If a spec line is left blank or answered with "standard" or "as per site", treat it as unquoted. Vague specs are where cost over-runs and safety compromises hide.
Three rules make the comparison honest. First, dimensions are the constraint — the lift must fit the shaft you have, so the shaft figures (Section A) are inputs you give them, while the car and door figures are outputs they must prove fit. Second, safety features are not optional extras — Section E is a checklist of must-haves, and a missing tick is a reason to reject the quote, not negotiate it. Third, compliance is the vendor's job to evidence — Section H asks them to name the standards and the licensing they will handle.
The full specification table
Below is the complete sheet. The example column describes a realistic G+2 home installation: a 4-person MRL traction lift, three stops, automatic doors, single-phase where the model allows, with full accessibility and safety provisions. Your own numbers will differ — the point is that the shape of the answer is fixed, so every vendor fills the same boxes.
Section A — Building constraints (you supply these)
These are inputs. Measure them on site and give them to the vendor; do not let the vendor "assume" them.
| ☐ | Spec line | What it means | Example (G+2 home) | You require |
|---|---|---|---|---|
| ☐ | Travel height | Floor-to-floor total rise the car must climb, bottom landing to top landing | 6.5 m (3 stops) | __________ |
| ☐ | Number of stops / landings | How many floors the lift serves | 3 (G, 1, 2) | __________ |
| ☐ | Number of openings per floor | Doors on one side, or through-car (two sides) | 1 side | __________ |
| ☐ | Shaft / hoistway available (W × D) | Clear internal plan of the masonry or structural shaft | 1500 × 1600 mm | __________ |
| ☐ | Pit depth available | Distance from lowest floor to pit floor, below the bottom landing | 350 mm | __________ |
| ☐ | Headroom / overhead available | Clear height above the top landing to underside of shaft roof | 2800 mm | __________ |
| ☐ | Power supply available | Single-phase or three-phase at the lift location | Single-phase 230 V | __________ |
Section B — Capacity and car
The rated load is the headline number; everything about comfort and wheelchair access flows from it. A 2-person car is roughly 150–204 kg — fine for an ambulant elderly couple but too small for a wheelchair plus attendant. For genuine accessibility, aim for a car around 1100 × 1400 mm internally so a wheelchair user can enter, turn or reverse out.

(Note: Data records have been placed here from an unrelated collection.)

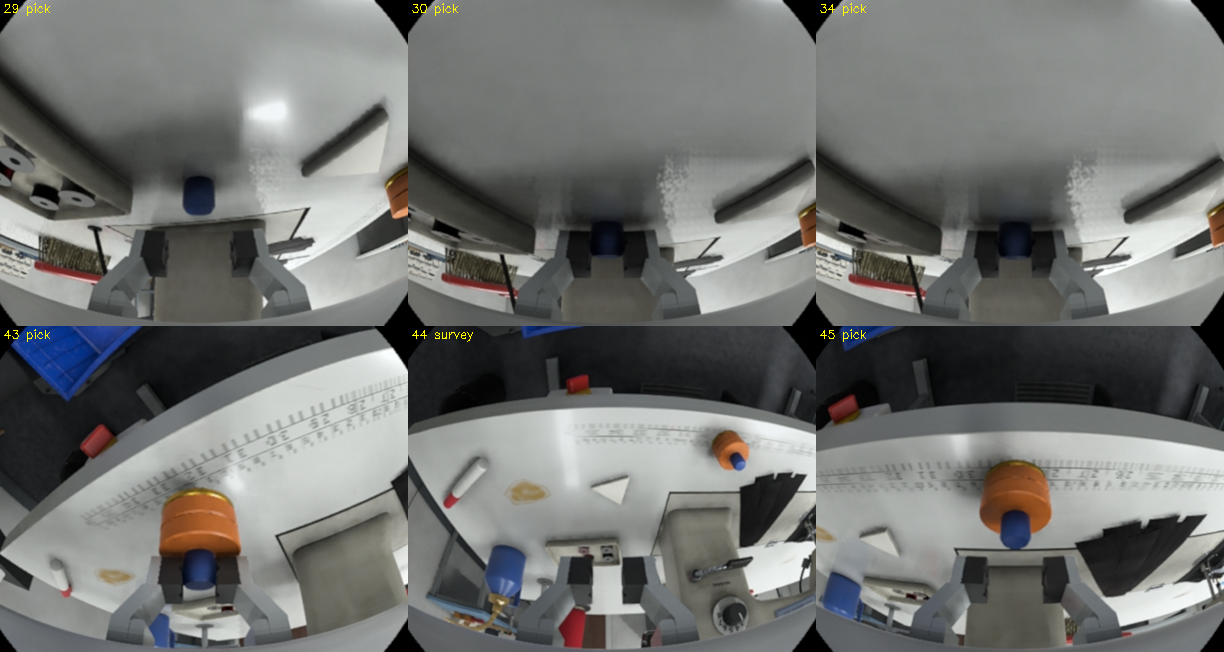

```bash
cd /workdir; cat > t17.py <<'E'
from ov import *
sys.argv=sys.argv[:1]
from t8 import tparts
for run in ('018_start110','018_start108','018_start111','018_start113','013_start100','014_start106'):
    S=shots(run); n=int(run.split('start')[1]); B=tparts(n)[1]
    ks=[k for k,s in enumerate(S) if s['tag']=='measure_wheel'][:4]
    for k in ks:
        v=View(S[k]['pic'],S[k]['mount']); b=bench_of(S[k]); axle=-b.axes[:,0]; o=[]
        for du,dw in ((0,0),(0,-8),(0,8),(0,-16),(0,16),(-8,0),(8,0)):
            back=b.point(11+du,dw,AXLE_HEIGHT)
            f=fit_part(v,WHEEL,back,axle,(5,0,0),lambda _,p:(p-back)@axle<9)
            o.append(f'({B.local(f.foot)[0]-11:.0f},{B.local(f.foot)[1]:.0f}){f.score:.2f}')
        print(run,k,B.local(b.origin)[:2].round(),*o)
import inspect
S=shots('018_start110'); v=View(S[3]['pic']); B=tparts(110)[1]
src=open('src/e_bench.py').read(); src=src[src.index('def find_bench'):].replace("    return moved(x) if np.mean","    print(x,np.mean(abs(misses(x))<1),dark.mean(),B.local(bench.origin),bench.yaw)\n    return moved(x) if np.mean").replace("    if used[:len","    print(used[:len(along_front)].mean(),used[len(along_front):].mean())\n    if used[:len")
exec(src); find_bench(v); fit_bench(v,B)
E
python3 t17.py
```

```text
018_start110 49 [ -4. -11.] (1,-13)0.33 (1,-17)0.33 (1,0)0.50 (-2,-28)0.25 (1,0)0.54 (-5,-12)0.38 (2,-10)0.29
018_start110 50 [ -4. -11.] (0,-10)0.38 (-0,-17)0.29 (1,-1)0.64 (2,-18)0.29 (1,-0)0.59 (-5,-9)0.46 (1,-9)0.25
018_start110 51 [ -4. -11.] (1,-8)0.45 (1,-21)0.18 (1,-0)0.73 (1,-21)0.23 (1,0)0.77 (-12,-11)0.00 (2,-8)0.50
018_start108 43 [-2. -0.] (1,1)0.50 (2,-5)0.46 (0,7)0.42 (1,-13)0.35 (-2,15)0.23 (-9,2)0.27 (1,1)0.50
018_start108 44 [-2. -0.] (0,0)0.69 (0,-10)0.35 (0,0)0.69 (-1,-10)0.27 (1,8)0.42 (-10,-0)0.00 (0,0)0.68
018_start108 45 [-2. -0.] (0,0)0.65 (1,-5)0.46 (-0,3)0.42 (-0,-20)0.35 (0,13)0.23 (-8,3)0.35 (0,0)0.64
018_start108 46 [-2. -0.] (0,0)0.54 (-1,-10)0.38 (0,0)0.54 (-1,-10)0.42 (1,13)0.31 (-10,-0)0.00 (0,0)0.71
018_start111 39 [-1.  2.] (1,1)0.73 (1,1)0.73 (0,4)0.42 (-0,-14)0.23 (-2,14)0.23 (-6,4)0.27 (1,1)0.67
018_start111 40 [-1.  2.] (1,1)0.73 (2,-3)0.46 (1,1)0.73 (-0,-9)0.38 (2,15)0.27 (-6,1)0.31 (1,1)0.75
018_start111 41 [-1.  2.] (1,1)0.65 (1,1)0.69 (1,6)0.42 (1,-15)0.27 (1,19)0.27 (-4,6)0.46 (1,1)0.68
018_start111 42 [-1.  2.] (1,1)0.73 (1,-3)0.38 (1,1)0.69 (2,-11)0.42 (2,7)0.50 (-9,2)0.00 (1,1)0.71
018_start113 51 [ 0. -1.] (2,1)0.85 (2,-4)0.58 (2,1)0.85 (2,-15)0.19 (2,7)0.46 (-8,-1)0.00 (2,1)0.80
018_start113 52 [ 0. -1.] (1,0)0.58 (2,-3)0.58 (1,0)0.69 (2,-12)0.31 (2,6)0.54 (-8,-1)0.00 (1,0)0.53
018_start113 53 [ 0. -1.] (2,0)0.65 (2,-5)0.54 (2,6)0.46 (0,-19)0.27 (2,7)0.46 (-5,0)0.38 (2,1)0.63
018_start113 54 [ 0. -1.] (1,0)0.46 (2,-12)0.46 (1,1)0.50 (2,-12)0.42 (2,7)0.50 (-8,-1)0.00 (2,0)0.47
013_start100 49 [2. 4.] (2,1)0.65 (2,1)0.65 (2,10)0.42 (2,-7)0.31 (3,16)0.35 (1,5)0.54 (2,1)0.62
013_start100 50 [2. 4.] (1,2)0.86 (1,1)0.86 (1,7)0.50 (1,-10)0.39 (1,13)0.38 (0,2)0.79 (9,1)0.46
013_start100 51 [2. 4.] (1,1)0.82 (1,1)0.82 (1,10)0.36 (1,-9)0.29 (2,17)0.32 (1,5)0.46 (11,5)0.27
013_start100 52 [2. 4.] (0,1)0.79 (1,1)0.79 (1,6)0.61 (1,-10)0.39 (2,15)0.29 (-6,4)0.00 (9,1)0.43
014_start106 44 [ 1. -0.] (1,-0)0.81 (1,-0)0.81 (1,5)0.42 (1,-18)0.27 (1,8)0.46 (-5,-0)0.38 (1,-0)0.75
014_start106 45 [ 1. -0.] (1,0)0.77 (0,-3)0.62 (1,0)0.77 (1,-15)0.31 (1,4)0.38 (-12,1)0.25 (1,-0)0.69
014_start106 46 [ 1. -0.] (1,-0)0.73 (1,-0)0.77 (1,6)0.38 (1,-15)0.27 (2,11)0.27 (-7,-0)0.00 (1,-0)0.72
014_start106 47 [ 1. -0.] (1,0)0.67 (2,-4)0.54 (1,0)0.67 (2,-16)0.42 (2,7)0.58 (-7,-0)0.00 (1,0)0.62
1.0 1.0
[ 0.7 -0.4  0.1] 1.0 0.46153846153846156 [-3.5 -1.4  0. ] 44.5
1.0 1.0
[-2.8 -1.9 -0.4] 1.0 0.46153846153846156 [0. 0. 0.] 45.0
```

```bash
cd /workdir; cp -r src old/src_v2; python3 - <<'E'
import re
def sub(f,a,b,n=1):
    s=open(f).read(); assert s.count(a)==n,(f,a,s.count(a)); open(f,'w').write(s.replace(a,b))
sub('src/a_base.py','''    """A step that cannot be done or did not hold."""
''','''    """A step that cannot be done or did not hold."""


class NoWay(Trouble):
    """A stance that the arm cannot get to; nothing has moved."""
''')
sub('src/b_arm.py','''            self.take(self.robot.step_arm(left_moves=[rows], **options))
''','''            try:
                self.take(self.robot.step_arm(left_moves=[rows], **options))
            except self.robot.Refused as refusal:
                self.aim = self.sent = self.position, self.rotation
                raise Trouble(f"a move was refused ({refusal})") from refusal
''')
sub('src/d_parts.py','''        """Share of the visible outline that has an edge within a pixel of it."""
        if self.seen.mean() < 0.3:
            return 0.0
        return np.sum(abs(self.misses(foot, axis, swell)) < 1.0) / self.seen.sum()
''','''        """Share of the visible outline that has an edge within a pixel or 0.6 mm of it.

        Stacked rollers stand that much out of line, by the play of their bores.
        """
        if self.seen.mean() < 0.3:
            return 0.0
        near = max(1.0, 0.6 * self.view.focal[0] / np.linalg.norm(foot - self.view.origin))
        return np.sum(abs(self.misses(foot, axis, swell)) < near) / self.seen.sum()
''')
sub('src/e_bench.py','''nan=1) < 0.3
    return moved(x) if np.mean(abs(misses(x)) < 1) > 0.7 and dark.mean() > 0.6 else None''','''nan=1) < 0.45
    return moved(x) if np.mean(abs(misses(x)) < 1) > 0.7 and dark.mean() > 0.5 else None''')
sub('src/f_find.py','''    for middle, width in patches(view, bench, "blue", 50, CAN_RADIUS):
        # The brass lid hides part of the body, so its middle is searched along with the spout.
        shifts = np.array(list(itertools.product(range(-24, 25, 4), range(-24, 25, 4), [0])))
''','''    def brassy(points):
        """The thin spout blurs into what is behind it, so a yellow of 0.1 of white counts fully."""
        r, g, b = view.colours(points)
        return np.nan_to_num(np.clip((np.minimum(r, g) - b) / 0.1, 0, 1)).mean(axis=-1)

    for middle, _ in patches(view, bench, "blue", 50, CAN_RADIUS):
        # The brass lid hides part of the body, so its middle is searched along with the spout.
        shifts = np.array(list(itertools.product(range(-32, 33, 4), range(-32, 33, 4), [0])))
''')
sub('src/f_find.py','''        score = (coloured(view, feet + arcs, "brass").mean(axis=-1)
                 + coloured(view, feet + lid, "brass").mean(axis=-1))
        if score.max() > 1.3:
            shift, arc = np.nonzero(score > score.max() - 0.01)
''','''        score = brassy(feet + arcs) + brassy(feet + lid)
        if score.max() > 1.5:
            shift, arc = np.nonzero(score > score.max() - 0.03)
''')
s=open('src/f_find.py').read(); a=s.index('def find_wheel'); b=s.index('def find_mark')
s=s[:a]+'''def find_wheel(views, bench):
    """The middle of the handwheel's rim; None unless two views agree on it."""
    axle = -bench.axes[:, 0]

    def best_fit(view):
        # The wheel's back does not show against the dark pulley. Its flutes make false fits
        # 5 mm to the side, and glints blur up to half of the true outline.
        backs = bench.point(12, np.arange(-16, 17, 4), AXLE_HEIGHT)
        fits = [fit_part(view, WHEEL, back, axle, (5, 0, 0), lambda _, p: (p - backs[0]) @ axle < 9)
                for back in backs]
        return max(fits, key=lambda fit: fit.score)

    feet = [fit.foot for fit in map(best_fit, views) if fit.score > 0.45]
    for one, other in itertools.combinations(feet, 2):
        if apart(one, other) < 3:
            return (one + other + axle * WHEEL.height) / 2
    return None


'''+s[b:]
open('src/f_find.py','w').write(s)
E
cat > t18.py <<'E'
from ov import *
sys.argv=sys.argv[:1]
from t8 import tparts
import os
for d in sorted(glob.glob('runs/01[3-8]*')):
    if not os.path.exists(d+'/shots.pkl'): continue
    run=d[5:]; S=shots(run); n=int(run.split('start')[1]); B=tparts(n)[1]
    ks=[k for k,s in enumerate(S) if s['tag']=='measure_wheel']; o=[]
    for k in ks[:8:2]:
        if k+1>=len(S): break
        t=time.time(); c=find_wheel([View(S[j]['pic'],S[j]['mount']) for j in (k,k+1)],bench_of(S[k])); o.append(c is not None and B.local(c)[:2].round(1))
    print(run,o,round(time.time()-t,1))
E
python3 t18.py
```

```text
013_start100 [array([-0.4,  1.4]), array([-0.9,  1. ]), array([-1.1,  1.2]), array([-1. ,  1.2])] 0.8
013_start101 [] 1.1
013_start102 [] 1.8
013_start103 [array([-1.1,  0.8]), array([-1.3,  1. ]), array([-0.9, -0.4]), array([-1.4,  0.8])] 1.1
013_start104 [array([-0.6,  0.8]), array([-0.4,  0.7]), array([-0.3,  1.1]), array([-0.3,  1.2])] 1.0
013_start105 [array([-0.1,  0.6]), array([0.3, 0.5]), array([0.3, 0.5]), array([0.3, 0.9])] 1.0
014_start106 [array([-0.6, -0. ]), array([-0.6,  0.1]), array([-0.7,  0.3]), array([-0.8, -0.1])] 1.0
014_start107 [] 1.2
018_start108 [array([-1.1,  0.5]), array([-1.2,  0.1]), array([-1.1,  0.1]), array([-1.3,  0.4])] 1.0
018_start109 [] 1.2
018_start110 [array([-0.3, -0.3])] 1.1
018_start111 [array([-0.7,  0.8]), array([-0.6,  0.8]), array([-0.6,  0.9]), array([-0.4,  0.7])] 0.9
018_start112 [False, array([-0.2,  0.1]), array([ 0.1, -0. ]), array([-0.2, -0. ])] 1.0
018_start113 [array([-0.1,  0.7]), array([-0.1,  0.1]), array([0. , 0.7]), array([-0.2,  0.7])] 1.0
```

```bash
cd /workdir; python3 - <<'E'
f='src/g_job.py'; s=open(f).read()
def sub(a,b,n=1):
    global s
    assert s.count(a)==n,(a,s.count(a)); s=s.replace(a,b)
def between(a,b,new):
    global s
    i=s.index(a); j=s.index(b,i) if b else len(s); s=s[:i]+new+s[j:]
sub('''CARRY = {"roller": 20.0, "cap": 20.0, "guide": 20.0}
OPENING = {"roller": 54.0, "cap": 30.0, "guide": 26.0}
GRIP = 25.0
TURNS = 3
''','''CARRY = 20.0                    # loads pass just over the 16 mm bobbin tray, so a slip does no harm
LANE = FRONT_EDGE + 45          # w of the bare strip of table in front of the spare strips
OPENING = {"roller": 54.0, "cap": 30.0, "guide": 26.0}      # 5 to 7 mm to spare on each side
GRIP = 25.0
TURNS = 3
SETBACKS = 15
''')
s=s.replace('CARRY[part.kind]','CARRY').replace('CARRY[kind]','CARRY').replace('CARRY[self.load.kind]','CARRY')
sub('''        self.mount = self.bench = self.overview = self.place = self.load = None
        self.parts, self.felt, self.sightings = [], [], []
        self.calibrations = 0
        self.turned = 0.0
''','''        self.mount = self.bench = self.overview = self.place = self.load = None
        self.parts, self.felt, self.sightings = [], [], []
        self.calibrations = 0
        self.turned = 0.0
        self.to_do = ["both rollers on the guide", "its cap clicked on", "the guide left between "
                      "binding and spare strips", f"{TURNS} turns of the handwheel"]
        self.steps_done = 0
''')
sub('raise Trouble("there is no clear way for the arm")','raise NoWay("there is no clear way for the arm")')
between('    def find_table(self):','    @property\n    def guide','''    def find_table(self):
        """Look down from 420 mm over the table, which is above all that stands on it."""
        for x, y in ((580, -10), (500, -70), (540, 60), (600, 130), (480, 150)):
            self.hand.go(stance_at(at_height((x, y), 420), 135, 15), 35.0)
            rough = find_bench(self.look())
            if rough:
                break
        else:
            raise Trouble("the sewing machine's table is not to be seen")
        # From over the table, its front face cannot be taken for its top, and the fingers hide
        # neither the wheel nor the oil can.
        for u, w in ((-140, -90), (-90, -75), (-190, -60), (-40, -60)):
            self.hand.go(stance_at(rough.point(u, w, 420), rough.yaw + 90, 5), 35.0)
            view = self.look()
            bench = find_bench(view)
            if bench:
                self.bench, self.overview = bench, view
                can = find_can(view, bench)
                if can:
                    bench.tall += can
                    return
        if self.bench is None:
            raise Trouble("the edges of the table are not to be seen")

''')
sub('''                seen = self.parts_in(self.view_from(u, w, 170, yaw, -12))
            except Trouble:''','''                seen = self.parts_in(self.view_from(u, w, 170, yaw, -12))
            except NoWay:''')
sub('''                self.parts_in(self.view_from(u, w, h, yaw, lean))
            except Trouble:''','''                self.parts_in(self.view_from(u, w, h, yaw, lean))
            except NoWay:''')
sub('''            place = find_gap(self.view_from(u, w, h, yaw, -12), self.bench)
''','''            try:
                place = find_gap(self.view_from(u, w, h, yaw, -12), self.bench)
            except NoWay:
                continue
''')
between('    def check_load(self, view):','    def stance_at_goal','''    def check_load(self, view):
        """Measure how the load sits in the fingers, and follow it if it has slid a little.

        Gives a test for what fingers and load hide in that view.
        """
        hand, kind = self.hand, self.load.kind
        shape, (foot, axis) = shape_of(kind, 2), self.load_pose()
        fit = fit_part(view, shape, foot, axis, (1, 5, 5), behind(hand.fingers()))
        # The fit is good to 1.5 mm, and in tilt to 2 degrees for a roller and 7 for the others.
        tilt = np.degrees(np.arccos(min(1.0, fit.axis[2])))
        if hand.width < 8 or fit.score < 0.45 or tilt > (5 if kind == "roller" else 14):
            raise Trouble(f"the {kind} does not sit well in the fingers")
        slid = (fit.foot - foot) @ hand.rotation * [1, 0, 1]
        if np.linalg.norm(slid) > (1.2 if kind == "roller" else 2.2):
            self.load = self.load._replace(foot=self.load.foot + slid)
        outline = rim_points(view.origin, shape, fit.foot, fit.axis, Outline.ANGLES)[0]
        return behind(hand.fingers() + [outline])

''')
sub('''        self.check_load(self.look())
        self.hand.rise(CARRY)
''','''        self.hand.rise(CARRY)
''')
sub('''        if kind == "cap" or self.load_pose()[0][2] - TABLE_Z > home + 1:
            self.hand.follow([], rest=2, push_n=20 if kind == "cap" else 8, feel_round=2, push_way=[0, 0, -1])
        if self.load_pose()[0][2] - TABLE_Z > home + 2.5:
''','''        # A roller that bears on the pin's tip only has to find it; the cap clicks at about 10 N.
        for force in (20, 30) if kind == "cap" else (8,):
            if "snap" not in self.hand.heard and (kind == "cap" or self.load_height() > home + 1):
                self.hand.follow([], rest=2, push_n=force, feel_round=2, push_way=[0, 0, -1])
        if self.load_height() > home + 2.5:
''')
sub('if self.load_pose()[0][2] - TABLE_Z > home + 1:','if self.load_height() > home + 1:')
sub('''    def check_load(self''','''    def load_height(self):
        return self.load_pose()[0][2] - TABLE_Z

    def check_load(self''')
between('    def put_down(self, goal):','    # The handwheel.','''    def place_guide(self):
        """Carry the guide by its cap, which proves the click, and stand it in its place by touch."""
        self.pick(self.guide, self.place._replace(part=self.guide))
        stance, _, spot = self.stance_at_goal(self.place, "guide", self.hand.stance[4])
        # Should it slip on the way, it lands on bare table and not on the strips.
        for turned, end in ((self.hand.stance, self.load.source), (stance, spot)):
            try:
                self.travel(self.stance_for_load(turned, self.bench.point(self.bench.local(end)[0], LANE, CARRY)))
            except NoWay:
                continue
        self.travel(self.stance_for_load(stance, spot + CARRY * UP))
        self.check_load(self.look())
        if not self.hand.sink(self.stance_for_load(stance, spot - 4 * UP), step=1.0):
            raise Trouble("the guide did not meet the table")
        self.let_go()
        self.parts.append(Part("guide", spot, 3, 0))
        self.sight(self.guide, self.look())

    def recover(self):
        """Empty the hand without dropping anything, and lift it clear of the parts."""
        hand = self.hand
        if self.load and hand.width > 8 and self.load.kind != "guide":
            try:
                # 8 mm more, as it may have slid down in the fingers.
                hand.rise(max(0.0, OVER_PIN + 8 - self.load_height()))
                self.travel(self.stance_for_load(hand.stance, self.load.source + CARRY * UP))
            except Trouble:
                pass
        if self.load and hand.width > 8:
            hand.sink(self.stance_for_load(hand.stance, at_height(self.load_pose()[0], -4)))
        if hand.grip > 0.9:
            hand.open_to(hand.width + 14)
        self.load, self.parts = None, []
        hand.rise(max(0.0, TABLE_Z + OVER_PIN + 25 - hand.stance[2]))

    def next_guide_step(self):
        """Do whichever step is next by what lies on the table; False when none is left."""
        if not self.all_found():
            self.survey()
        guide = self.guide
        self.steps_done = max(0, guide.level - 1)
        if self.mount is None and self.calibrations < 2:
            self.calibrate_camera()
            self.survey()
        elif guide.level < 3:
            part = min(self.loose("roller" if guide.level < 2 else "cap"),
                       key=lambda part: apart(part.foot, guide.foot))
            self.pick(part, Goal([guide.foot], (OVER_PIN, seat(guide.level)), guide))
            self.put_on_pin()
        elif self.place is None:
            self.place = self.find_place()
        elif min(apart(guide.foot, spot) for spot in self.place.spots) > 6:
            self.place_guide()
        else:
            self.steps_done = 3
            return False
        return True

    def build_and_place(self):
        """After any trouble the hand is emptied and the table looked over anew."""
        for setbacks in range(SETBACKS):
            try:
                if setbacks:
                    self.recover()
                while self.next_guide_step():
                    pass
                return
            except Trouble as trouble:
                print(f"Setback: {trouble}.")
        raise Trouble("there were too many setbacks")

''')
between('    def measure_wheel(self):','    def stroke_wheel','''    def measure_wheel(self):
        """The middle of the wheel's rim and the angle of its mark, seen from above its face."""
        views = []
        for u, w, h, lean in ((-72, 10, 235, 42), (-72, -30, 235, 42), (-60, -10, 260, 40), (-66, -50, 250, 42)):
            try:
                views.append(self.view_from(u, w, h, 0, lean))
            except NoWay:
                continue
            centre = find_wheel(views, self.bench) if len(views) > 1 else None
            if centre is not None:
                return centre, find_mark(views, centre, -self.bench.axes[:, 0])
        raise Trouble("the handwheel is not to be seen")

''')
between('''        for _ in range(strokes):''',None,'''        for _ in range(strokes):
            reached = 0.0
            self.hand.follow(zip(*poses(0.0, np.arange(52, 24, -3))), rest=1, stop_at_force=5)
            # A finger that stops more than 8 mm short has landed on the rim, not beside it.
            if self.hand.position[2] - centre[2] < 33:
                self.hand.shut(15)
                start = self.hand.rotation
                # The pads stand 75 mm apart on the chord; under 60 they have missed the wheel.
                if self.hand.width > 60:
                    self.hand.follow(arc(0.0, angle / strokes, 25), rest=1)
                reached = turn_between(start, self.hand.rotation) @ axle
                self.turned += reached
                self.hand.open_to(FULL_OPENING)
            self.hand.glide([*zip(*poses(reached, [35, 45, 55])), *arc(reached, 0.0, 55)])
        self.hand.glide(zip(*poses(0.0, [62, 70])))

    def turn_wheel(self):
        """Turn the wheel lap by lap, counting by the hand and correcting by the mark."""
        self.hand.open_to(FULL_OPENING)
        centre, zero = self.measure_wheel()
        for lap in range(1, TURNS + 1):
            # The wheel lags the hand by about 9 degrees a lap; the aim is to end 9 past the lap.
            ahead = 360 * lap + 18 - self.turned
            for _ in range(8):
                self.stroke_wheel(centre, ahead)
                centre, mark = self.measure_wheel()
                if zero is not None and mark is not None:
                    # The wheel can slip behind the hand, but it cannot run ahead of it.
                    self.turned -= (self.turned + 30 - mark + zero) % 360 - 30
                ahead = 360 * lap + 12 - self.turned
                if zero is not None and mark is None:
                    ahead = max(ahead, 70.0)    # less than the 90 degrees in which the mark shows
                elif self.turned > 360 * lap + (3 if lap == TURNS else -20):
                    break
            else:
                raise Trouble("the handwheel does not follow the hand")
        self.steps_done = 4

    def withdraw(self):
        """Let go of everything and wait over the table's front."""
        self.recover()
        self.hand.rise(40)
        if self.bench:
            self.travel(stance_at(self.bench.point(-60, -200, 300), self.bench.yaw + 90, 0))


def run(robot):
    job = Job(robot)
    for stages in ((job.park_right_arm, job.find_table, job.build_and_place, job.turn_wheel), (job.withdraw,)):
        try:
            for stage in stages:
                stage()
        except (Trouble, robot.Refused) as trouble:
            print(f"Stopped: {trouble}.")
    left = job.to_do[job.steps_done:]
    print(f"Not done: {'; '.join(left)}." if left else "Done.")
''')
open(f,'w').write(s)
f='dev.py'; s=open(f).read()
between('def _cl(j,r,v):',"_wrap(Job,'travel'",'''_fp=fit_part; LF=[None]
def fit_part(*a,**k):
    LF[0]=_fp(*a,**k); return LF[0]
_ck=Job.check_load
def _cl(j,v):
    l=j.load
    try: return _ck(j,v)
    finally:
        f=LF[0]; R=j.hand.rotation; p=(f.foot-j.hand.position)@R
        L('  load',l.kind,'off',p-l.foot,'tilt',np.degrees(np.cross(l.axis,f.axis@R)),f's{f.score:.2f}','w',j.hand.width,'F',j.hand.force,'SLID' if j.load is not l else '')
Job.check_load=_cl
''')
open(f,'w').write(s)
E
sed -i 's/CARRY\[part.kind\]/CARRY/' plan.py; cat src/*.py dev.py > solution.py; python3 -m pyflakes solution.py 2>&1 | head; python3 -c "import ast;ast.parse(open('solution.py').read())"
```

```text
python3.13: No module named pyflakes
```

| ☐ | Spec line | What it means | Example (G+2 home) | You require |
|---|---|---|---|---|
| ☐ | Rated load (persons) | Stated passenger capacity | 4 persons | __________ |
| ☐ | Rated load (kg) | The same capacity in kilograms — the real engineering figure | 272 kg | __________ |
| ☐ | Car internal width × depth | Clear floor inside the cabin | 1000 × 1250 mm | __________ |
| ☐ | Car internal height | Clear ceiling height inside the cabin | 2100 mm | __________ |
| ☐ | Wheelchair-turning provision | Can a wheelchair enter and reverse out (rear mirror helps) | Yes, rear mirror | __________ |
Section C — Doors
Doors decide accessibility more than any other single choice. Manual swing doors are the cheapest but you must pull them open — impossible from a wheelchair and awkward for a frail user, and they eat lobby space. Automatic telescopic / sliding doors open themselves, are smooth, and are the accessible choice. The CPWD Harmonised Guidelines call for a clear door opening of at least 900 mm for wheelchair access, with automatic doors staying open at least 5 seconds.
| ☐ | Spec line | What it means | Example (G+2 home) | You require |
|---|---|---|---|---|
| ☐ | Door type | Manual swing vs automatic telescopic/sliding | Automatic telescopic | __________ |
| ☐ | Clear door opening width | The actual gap you pass through, not the frame size | 900 mm | __________ |
| ☐ | Door opening height | Clear height of the doorway | 2000 mm | __________ |
| ☐ | Door dwell / open time | How long an automatic door stays open | ≥ 5 seconds | __________ |
| ☐ | Landing door / shaft door material | Finish and fire rating of the doors at each floor | MS powder-coated | __________ |
Section D — Drive, travel and power
The drive type sets cost, smoothness, pit and headroom needs, and energy use. Hydraulic is quiet and cheap for 2–4 floors with a shallow pit. MRL traction (machine-room-less) is the 2026 norm — efficient and smooth with the machine inside the hoistway. Screw / winding-drum is compact and low-maintenance. Pneumatic vacuum (PVE) needs no pit, shaft or machine room and is the easiest retrofit, but has limited capacity. Home-lift speeds are gentle, around 0.15–0.5 m/s.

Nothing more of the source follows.